Bibliographic record
Abstract
Abstract Medical expenses have been associated with a large proportion of consumer bankruptcies in the United States. The objective of this study is to examine the relationship between the Medicaid expansion implemented in the context of the Affordable Care Act and consumer bankruptcy, overall and by chapter filing. We used a longitudinal study design with a study period of 2008–2017. We tested three approaches: difference‐in‐differences, fixed effect panel linear regression, and triple difference. We constructed a panel dataset from 2008 to 2017 with states’ data using data from various sources on insurance, bankruptcy filings, and characteristics that may affect bankruptcy, such as income and ethnicity. The outcomes were the annual rates of consumer bankruptcies overall and by chapter at the state level.

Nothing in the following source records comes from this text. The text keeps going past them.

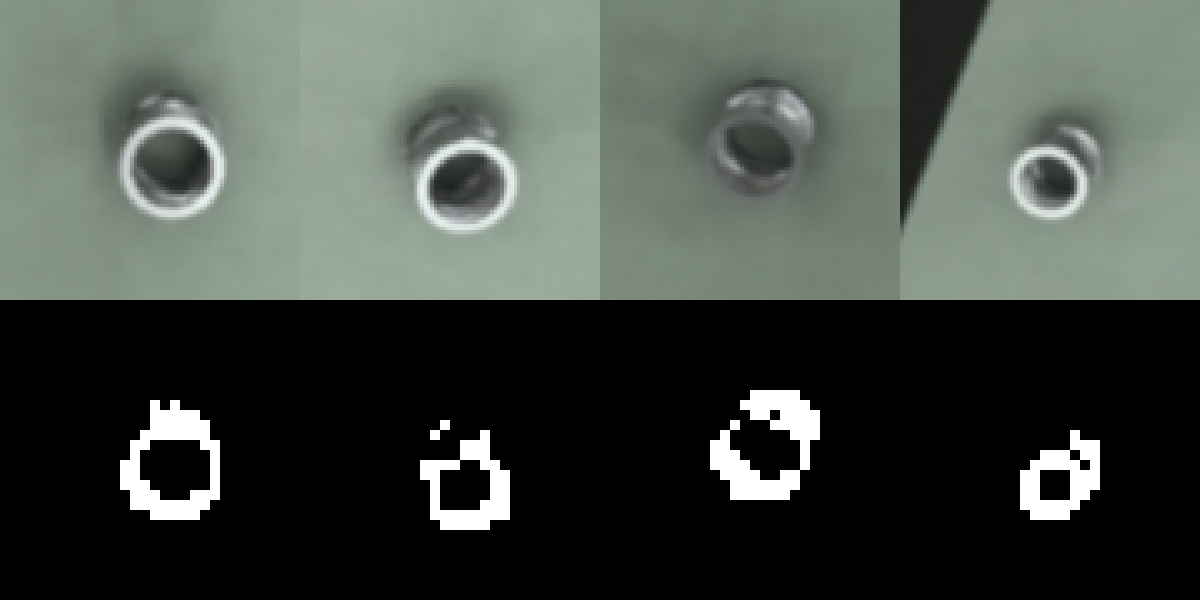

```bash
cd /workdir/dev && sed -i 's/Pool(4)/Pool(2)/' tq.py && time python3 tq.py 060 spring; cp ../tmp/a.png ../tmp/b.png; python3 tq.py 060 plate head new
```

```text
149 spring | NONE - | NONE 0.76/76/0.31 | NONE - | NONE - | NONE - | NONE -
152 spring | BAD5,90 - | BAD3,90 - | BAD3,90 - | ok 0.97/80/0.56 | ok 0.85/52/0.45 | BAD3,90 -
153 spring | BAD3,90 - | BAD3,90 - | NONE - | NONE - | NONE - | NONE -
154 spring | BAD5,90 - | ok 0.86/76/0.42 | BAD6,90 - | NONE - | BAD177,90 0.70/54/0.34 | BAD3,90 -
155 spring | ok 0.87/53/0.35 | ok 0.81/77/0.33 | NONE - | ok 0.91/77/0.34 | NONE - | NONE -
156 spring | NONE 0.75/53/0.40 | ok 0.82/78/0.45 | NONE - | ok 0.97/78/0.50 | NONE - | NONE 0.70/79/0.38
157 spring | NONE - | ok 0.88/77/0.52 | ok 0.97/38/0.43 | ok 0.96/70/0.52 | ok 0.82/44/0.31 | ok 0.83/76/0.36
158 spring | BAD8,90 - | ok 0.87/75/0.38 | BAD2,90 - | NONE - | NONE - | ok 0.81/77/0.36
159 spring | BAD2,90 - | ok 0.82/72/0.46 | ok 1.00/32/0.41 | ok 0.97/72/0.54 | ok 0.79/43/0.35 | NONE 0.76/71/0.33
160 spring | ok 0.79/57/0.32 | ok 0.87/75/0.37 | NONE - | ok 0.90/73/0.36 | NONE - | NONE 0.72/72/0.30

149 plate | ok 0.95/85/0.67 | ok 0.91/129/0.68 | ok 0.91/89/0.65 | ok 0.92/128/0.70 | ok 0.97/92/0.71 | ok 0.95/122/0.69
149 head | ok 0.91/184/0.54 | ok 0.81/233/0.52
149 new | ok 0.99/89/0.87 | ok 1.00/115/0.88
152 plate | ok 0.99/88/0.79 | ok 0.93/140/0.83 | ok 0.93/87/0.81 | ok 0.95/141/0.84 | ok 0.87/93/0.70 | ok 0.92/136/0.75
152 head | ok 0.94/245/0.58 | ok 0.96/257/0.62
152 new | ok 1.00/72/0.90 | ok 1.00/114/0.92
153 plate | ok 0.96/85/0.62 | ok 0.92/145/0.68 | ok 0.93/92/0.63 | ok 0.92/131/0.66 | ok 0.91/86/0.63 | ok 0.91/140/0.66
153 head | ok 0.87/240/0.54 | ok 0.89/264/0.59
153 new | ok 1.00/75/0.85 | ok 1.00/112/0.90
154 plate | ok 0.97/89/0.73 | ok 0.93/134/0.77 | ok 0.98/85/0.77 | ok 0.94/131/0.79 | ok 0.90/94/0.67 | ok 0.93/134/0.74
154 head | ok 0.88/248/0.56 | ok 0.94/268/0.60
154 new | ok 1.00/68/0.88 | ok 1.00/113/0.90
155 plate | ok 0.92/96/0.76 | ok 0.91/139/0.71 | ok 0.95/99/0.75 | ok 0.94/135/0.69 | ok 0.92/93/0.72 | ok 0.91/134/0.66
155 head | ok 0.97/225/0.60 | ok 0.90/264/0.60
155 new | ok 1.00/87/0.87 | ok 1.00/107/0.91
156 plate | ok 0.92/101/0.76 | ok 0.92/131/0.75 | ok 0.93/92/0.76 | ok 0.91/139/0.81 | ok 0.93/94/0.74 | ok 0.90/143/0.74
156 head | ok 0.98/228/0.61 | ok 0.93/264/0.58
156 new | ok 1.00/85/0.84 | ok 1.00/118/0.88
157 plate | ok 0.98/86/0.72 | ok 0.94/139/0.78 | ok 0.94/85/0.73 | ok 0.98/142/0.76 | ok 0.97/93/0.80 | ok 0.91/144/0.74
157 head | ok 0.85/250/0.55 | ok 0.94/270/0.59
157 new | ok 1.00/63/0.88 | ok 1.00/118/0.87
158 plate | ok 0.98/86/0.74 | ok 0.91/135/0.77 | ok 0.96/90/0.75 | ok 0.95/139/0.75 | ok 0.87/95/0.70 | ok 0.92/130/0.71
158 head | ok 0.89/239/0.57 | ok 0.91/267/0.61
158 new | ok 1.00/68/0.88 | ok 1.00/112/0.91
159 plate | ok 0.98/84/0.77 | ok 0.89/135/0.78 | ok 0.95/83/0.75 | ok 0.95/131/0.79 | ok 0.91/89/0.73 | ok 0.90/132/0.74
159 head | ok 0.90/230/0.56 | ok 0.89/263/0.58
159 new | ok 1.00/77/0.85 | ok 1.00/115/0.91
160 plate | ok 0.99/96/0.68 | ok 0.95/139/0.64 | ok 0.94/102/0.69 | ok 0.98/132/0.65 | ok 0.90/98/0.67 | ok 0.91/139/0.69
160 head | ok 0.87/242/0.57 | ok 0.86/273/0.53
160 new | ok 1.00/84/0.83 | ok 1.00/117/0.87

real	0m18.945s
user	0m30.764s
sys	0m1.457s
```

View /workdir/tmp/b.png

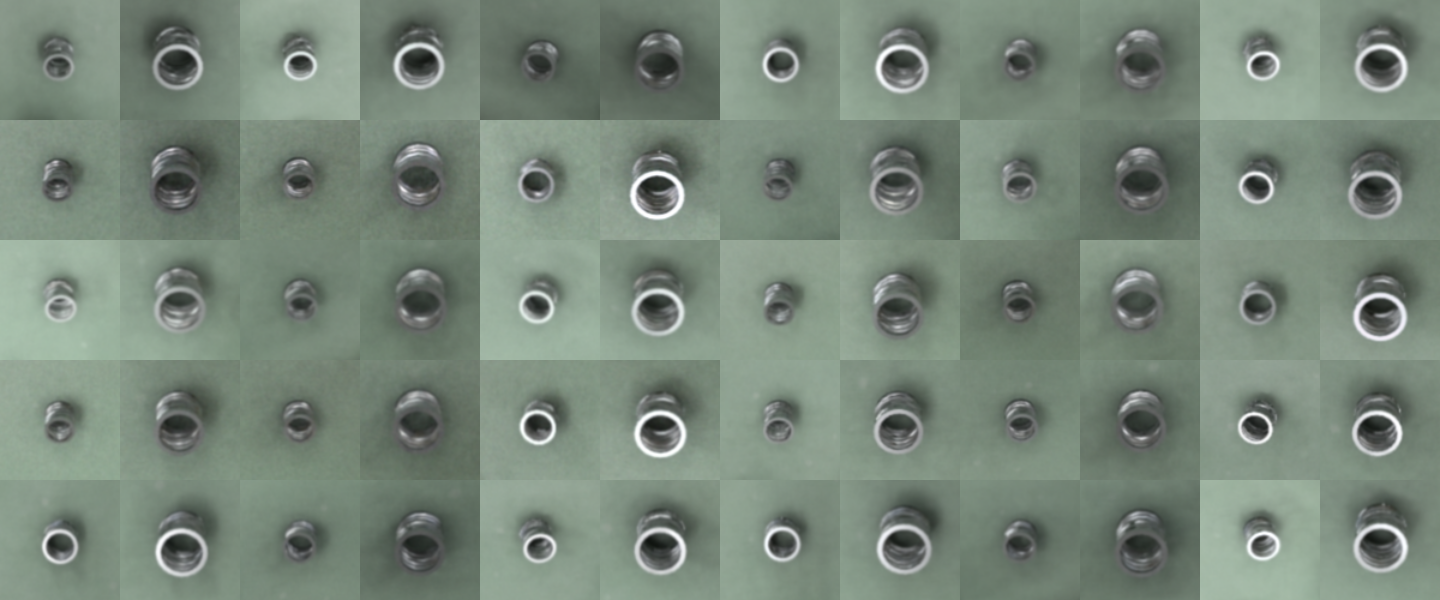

Between 2008 and 2017, the overall unadjusted bankruptcy filing rate fell from 0.36% to 0.24%. We found that the expansion was associated with a decrease in overall consumer bankruptcy varying between 0.035 and 0.039 percentage points and that the intensity of the effect was modulated by the intensity of the treatment. Results were consistent across models and suggest that the Medicaid expansion had a significant negative effect on overall bankruptcy filings and specifically on Chapter 7 filings.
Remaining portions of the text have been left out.